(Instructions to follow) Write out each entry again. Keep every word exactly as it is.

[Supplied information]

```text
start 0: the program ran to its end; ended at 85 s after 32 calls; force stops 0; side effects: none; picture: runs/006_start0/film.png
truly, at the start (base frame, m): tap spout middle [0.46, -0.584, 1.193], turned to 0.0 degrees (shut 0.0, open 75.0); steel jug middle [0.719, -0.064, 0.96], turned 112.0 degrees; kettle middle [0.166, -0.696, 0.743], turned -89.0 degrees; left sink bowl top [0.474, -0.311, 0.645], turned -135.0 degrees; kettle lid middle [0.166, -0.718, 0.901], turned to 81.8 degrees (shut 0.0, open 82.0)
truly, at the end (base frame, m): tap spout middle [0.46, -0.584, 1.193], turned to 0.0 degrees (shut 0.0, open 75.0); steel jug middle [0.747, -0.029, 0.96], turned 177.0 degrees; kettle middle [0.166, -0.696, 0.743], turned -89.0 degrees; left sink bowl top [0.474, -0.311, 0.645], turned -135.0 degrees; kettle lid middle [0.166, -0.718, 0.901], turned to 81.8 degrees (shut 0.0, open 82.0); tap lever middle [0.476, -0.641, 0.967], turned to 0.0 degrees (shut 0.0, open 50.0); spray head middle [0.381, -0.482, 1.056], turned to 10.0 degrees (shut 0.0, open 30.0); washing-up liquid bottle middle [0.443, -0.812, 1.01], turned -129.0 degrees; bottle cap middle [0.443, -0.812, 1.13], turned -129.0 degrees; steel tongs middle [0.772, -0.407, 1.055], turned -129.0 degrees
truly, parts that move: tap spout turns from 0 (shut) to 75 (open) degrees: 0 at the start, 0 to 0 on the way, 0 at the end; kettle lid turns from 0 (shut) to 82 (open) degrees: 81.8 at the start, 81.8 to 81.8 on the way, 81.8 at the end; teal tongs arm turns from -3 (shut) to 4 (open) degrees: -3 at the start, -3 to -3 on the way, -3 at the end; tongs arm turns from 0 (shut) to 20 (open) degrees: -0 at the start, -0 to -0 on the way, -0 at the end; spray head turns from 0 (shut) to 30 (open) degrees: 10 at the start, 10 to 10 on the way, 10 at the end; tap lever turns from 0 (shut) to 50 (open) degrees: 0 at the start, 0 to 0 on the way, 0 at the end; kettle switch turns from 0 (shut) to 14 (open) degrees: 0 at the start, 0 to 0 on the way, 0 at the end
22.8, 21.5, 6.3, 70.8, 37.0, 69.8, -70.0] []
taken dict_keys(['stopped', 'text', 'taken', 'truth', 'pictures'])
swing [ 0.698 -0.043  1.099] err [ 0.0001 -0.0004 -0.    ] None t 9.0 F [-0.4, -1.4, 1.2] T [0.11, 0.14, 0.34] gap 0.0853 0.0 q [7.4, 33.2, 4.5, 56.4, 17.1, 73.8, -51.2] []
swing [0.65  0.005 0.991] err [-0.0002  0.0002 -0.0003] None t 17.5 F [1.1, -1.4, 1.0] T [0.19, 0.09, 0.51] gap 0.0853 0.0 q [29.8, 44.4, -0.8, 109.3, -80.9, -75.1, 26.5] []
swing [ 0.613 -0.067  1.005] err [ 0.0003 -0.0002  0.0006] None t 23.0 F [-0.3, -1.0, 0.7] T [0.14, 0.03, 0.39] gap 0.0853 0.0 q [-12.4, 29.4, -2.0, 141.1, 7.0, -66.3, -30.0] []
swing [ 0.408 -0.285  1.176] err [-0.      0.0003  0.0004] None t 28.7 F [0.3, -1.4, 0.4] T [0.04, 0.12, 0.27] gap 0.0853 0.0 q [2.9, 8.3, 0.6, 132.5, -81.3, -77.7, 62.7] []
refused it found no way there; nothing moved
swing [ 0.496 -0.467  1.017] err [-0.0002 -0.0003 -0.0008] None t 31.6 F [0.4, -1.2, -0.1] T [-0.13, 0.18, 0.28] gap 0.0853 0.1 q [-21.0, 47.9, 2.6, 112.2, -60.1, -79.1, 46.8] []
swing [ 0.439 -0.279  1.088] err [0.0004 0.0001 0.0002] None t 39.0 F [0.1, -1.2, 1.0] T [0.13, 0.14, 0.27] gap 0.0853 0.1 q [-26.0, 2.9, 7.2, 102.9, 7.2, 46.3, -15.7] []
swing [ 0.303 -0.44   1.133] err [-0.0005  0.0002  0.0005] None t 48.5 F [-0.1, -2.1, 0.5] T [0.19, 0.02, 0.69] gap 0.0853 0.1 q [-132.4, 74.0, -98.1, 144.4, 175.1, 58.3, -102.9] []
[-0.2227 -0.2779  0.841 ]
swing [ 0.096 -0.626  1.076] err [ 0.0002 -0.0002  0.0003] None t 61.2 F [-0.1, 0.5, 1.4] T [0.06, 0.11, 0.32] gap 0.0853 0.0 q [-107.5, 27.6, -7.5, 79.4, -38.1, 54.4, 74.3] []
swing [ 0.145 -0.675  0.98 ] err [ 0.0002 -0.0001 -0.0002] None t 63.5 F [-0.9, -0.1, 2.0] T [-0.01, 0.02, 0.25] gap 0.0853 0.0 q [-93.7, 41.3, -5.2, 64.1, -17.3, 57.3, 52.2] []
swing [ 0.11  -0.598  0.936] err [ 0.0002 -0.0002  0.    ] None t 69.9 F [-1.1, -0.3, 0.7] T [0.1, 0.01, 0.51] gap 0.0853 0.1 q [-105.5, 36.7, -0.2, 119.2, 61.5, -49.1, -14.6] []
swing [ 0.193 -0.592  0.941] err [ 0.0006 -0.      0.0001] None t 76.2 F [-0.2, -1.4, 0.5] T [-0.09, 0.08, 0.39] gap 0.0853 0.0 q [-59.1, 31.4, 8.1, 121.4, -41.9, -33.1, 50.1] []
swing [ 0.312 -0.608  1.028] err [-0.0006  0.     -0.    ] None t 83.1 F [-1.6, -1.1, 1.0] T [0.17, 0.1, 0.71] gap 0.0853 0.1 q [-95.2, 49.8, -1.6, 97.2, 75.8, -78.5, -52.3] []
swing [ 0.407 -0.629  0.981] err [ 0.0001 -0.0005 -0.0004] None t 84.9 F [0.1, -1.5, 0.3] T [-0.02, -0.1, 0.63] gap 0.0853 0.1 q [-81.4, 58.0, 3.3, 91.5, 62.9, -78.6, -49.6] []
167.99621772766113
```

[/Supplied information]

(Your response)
```text
start 0: the program ran to its end; ended at 85 s after 32 calls; force stops 0; side effects: none; picture: runs/006_start0/film.png
truly, at the start (base frame, m): tap spout middle [0.46, -0.584, 1.193], turned to 0.0 degrees (shut 0.0, open 75.0); steel jug middle [0.719, -0.064, 0.96], turned 112.0 degrees; kettle middle [0.166, -0.696, 0.743], turned -89.0 degrees; left sink bowl top [0.474, -0.311, 0.645], turned -135.0 degrees; kettle lid middle [0.166, -0.718, 0.901], turned to 81.8 degrees (shut 0.0, open 82.0)
truly, at the end (base frame, m): tap spout middle [0.46, -0.584, 1.193], turned to 0.0 degrees (shut 0.0, open 75.0); steel jug middle [0.747, -0.029, 0.96], turned 177.0 degrees; kettle middle [0.166, -0.696, 0.743], turned -89.0 degrees; left sink bowl top [0.474, -0.311, 0.645], turned -135.0 degrees; kettle lid middle [0.166, -0.718, 0.901], turned to 81.8 degrees (shut 0.0, open 82.0); tap lever middle [0.476, -0.641, 0.967], turned to 0.0 degrees (shut 0.0, open 50.0); spray head middle [0.381, -0.482, 1.056], turned to 10.0 degrees (shut 0.0, open 30.0); washing-up liquid bottle middle [0.443, -0.812, 1.01], turned -129.0 degrees; bottle cap middle [0.443, -0.812, 1.13], turned -129.0 degrees; steel tongs middle [0.772, -0.407, 1.055], turned -129.0 degrees
truly, parts that move: tap spout turns from 0 (shut) to 75 (open) degrees: 0 at the start, 0 to 0 on the way, 0 at the end; kettle lid turns from 0 (shut) to 82 (open) degrees: 81.8 at the start, 81.8 to 81.8 on the way, 81.8 at the end; teal tongs arm turns from -3 (shut) to 4 (open) degrees: -3 at the start, -3 to -3 on the way, -3 at the end; tongs arm turns from 0 (shut) to 20 (open) degrees: -0 at the start, -0 to -0 on the way, -0 at the end; spray head turns from 0 (shut) to 30 (open) degrees: 10 at the start, 10 to 10 on the way, 10 at the end; tap lever turns from 0 (shut) to 50 (open) degrees: 0 at the start, 0 to 0 on the way, 0 at the end; kettle switch turns from 0 (shut) to 14 (open) degrees: 0 at the start, 0 to 0 on the way, 0 at the end
22.8, 21.5, 6.3, 70.8, 37.0, 69.8, -70.0] []
taken dict_keys(['stopped', 'text', 'taken', 'truth', 'pictures'])
swing [ 0.698 -0.043  1.099] err [ 0.0001 -0.0004 -0.    ] None t 9.0 F [-0.4, -1.4, 1.2] T [0.11, 0.14, 0.34] gap 0.0853 0.0 q [7.4, 33.2, 4.5, 56.4, 17.1, 73.8, -51.2] []
swing [0.65  0.005 0.991] err [-0.0002  0.0002 -0.0003] None t 17.5 F [1.1, -1.4, 1.0] T [0.19, 0.09, 0.51] gap 0.0853 0.0 q [29.8, 44.4, -0.8, 109.3, -80.9, -75.1, 26.5] []
swing [ 0.613 -0.067  1.005] err [ 0.0003 -0.0002  0.0006] None t 23.0 F [-0.3, -1.0, 0.7] T [0.14, 0.03, 0.39] gap 0.0853 0.0 q [-12.4, 29.4, -2.0, 141.1, 7.0, -66.3, -30.0] []
swing [ 0.408 -0.285  1.176] err [-0.      0.0003  0.0004] None t 28.7 F [0.3, -1.4, 0.4] T [0.04, 0.12, 0.27] gap 0.0853 0.0 q [2.9, 8.3, 0.6, 132.5, -81.3, -77.7, 62.7] []
refused it found no way there; nothing moved
swing [ 0.496 -0.467  1.017] err [-0.0002 -0.0003 -0.0008] None t 31.6 F [0.4, -1.2, -0.1] T [-0.13, 0.18, 0.28] gap 0.0853 0.1 q [-21.0, 47.9, 2.6, 112.2, -60.1, -79.1, 46.8] []
swing [ 0.439 -0.279  1.088] err [0.0004 0.0001 0.0002] None t 39.0 F [0.1, -1.2, 1.0] T [0.13, 0.14, 0.27] gap 0.0853 0.1 q [-26.0, 2.9, 7.2, 102.9, 7.2, 46.3, -15.7] []
swing [ 0.303 -0.44   1.133] err [-0.0005  0.0002  0.0005] None t 48.5 F [-0.1, -2.1, 0.5] T [0.19, 0.02, 0.69] gap 0.0853 0.1 q [-132.4, 74.0, -98.1, 144.4, 175.1, 58.3, -102.9] []
[-0.2227 -0.2779  0.841 ]
swing [ 0.096 -0.626  1.076] err [ 0.0002 -0.0002  0.0003] None t 61.2 F [-0.1, 0.5, 1.4] T [0.06, 0.11, 0.32] gap 0.0853 0.0 q [-107.5, 27.6, -7.5, 79.4, -38.1, 54.4, 74.3] []
swing [ 0.145 -0.675  0.98 ] err [ 0.0002 -0.0001 -0.0002] None t 63.5 F [-0.9, -0.1, 2.0] T [-0.01, 0.02, 0.25] gap 0.0853 0.0 q [-93.7, 41.3, -5.2, 64.1, -17.3, 57.3, 52.2] []
swing [ 0.11  -0.598  0.936] err [ 0.0002 -0.0002  0.    ] None t 69.9 F [-1.1, -0.3, 0.7] T [0.1, 0.01, 0.51] gap 0.0853 0.1 q [-105.5, 36.7, -0.2, 119.2, 61.5, -49.1, -14.6] []
swing [ 0.193 -0.592  0.941] err [ 0.0006 -0.      0.0001] None t 76.2 F [-0.2, -1.4, 0.5] T [-0.09, 0.08, 0.39] gap 0.0853 0.0 q [-59.1, 31.4, 8.1, 121.4, -41.9, -33.1, 50.1] []
swing [ 0.312 -0.608  1.028] err [-0.0006  0.     -0.    ] None t 83.1 F [-1.6, -1.1, 1.0] T [0.17, 0.1, 0.71] gap 0.0853 0.1 q [-95.2, 49.8, -1.6, 97.2, 75.8, -78.5, -52.3] []
swing [ 0.407 -0.629  0.981] err [ 0.0001 -0.0005 -0.0004] None t 84.9 F [0.1, -1.5, 0.3] T [-0.02, -0.1, 0.63] gap 0.0853 0.1 q [-81.4, 58.0, 3.3, 91.5, 62.9, -78.6, -49.6] []
167.99621772766113
```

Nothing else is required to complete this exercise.